Contiene 105 referencias

OBJECTIVE: To review the characteristics and management of hypersensitivity reactions caused by antineoplastic agents.
METHOD: We conducted a search in the Pubmed and EMBASE databases for the last 10 years.
RESULTS: Almost all chemotherapeutic agents have the potential to cause hypersensitivity reactions, but some groups have been associated with increased risk, such as platinum compounds, taxanes, asparaginase, monoclonal antibodies and epipodophyllotoxins. The clinical manifestations of these reactions are variable and unpredictable, including symptoms affecting the skin and the pulmonary, cardiac and gastrointestinal systems. The mechanism associated with their development is not yet fully understood. Diagnosis is based on patients' signs and symptoms and skin testing. The management of patients who suffer a hypersensitivity reaction to a chemotherapeutic agent varies with the severity of the reaction, the need to continue treatment, and the availability of alternative therapies.

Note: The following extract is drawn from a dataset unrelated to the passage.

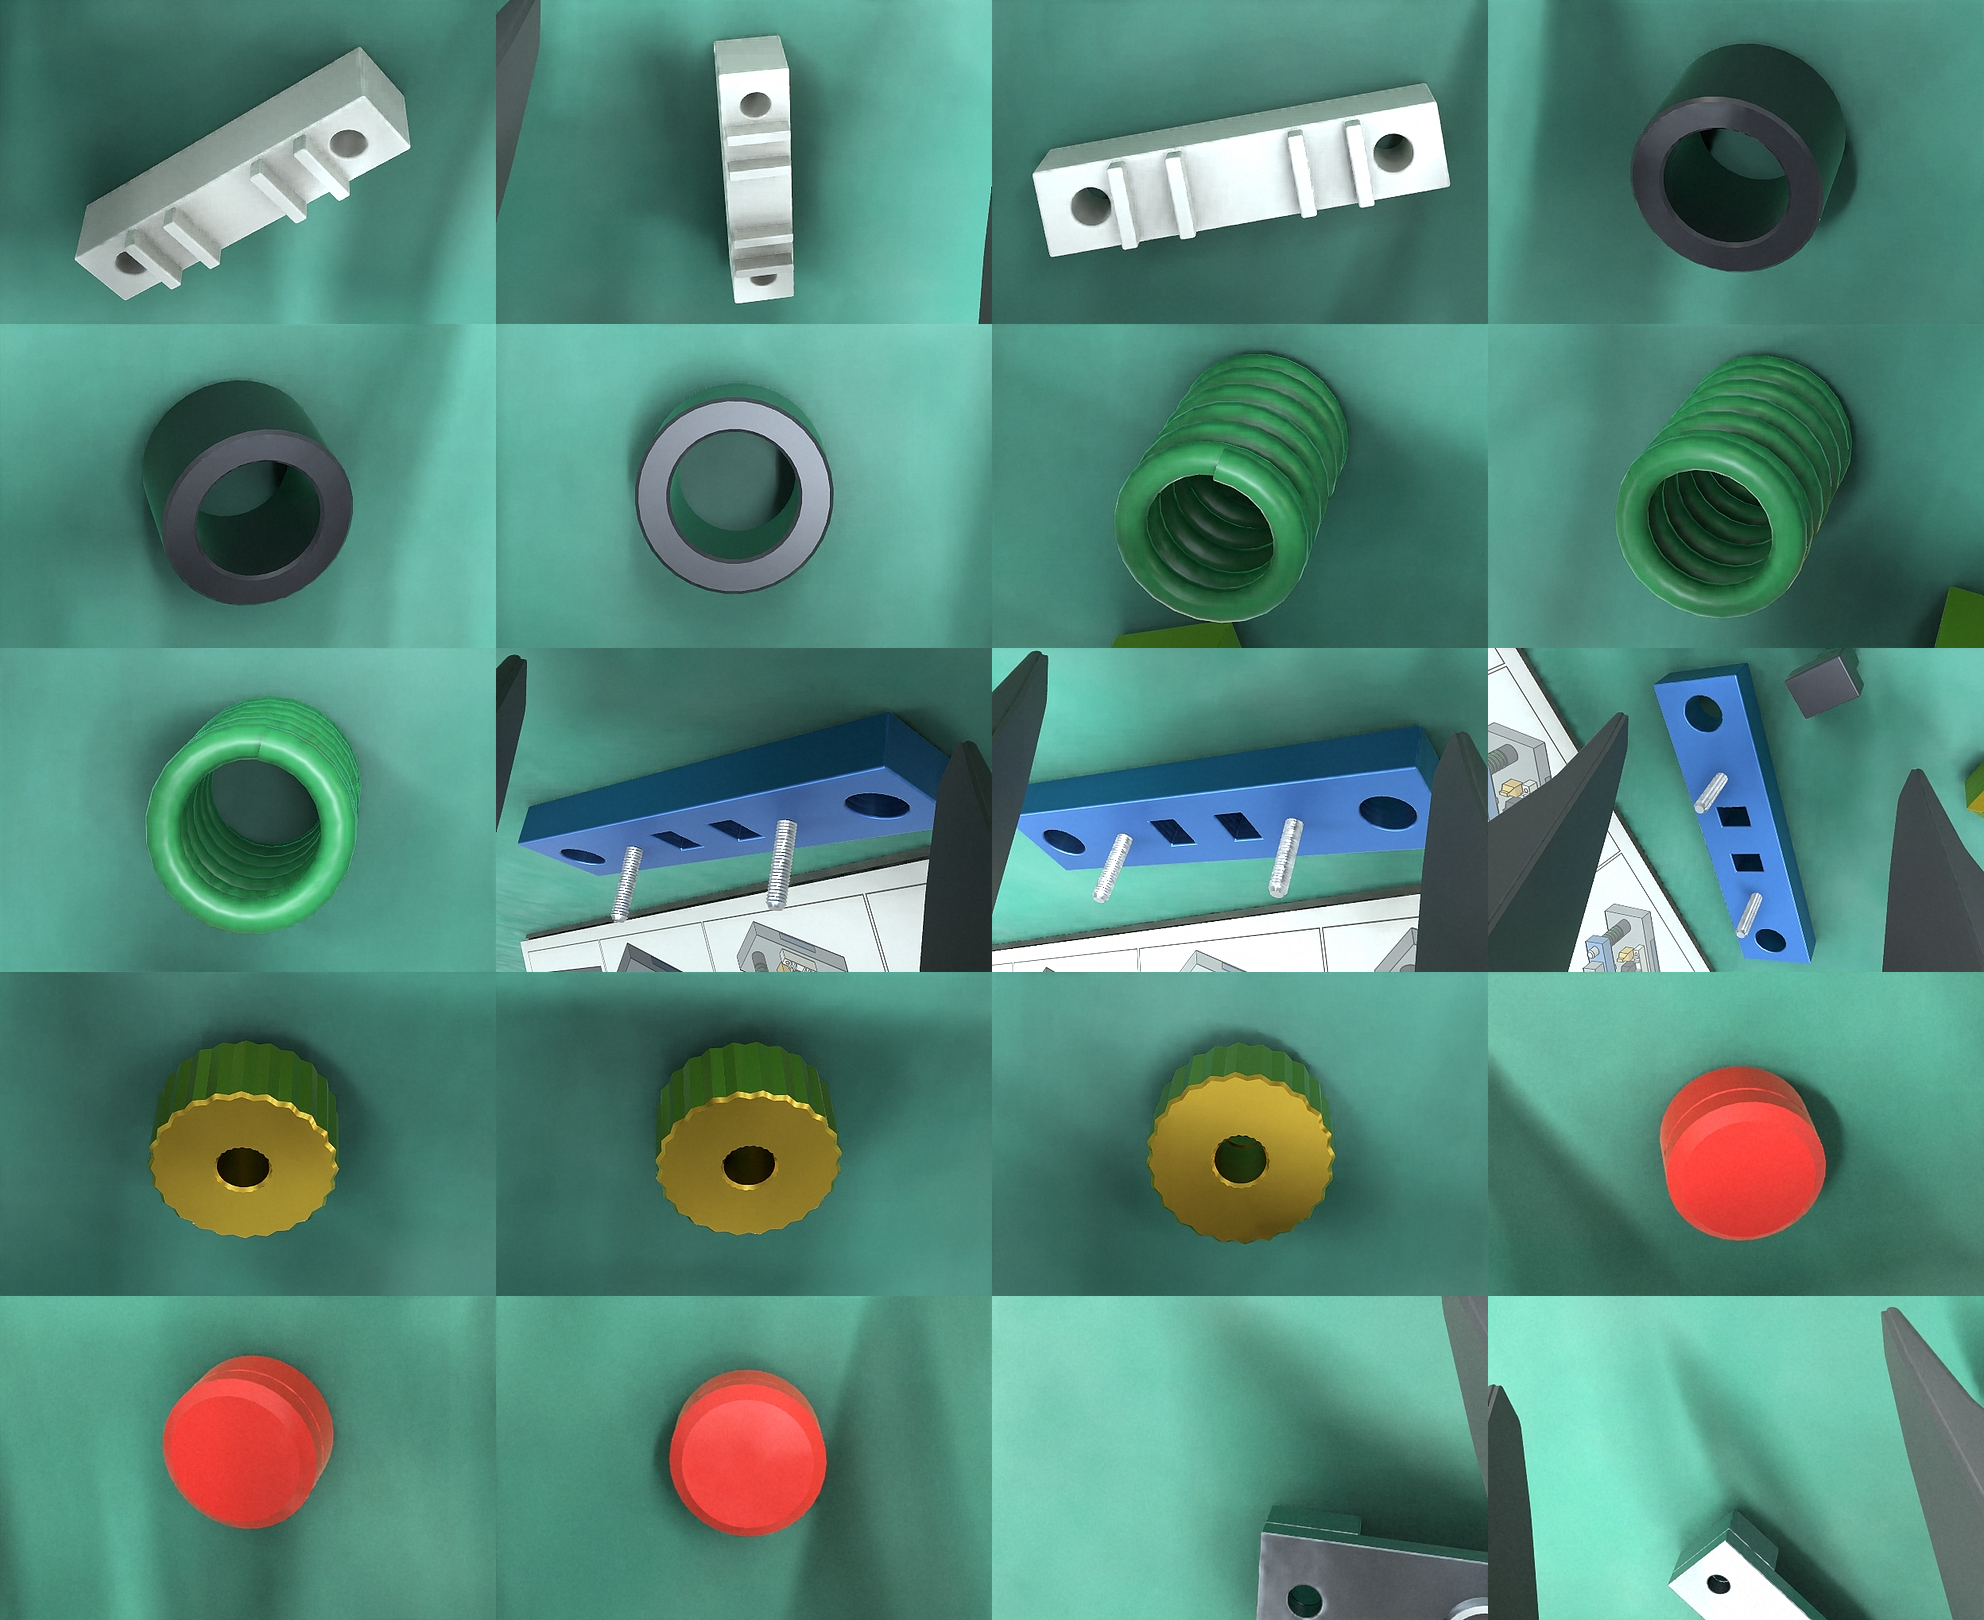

CONCLUSIONS: Due to a progressive increase in the use of chemotherapeutic agents an increased incidence of hypersensitivity reactions is to be expected. Desensitisation protocols are a noteworthy alternative that make it possible to re-initiate patients' therapy with the causative agent of the hypersensitivity reaction. Their use should be assessed individually, weighing risks and benefits.